Il s’agit de l’allégation des faits, de la preuve, de la qualification, de l’interprétation, de l’évaluation, de l’exécution, de la médiation, et du fait que ce raisonnement doit souvent être mené plusieurs fois, ce que l’on peut appeler un principe de décantation. Ce processus de décantation comprend le raisonnement du demandeur, la réponse du défendeur, la procédure d’appel qui affine un peu plus l’affaire et même le pourvoi portant sur la pointe de la question de droit devant la Cour de cassation. A chaque étape, on a recours à une raison qui ne s’appuie pas seulement sur la logique formelle mais qui est aussi émotionnelle en impliquant des effets rhétoriques, des intuitions et une prise en compte des personnes en présence. On ne peut pas prédire ce qu’il en sera de la marge de manœuvre du juge lorsque la justice prédictive sera totalement en place mais on peut repérer où elle aura lieu dans les différentes étapes du raisonnement judiciaire.
Il faut, en droit, concevoir la technique qui est issue d’une raison souvent mathématique et scientifique selon un angle relationnel et émotionnel. Cela implique le débat, l’argumentation, le contradictoire, l’égalité des armes, la rhétorique qui peut toucher émotionnellement le juge, etc.
Or, tout ce raisonnement judiciaire a lieu dans un lien procédural d’instance, d’expertise, de protection (la procédure gracieuse et les procédures d’exécution) ou de médiation. On parle aussi de relation numérique dans la loi dite Justice du 21° siècle (18 nov. 2016, art. 3) pour les relations sur Internet ou Intranet entre justiciables et professionnels de la justice.
On peut préférer le potentiel au prédictif (toujours un peu inexact comme le sont très souvent les prévisions météorologiques). Il faut sans doute comprendre l’usage des nouvelles technologies en droit comme une nouvelle forme juridique, empruntant à l’oral et à l’écrit et ayant des spécificités notamment celle d’entrainer une certaine fragmentation du droit et d’améliorer sa prévisibilité (davantage que sa prédiction toujours incertaine).

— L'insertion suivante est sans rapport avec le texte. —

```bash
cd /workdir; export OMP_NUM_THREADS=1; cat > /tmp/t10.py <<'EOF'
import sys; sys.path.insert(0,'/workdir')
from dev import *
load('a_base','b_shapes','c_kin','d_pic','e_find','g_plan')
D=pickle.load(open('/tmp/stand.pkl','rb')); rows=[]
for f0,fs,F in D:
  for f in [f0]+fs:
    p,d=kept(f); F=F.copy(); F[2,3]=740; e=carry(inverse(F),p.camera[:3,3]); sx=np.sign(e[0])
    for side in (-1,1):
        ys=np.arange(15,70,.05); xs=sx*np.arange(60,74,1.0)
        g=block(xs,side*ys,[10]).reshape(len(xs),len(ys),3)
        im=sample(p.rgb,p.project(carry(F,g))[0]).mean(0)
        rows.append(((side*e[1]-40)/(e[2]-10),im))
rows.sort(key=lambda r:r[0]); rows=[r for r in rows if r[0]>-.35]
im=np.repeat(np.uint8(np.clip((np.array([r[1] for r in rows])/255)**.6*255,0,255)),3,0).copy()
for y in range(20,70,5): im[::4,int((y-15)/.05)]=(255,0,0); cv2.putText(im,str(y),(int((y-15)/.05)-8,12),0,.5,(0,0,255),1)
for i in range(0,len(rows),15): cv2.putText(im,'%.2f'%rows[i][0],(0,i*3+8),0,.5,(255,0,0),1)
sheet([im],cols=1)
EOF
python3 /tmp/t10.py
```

Il faut donc répondre au prédictif par le potentiel de telle sorte que l’aléa judiciaire ne disparaisse pas pour sa meilleure part, celle de la créativité juridique. Un litige n’est pas une pathologie de la société, c’est une chance de parvenir à transformer les rapports juridiques. La justice de demain sera inhumaine si elle est mécaniquement prédictive, elle restera humaine (et donc aussi faillible) si elle emploie les nouvelles technologies pour augmenter ses potentialités et affiner les relations de droit entre les justiciables et les gens de justice au moyen d’une intelligence analytique, imaginative, émotionnelle et relationnelle.
H. Croze, La factualisation du droit, JCP 2017, 101.
B. Dondero, Justice prédictive : la fin de l’aléa judiciaire, Dalloz, 2017, 532 ; v. aussi son blog.
A. Garapon, Les enjeux de la justice prédictive, JCP 2017, 31.
E. Jeuland, Justice prédictive: de la factualisation au droit potentiel, Revue pratique de la prospective et de l’innovation, Justice- Droit- Société, LexisNexis, oct. 2017, n°2, dossier n°9, p.15.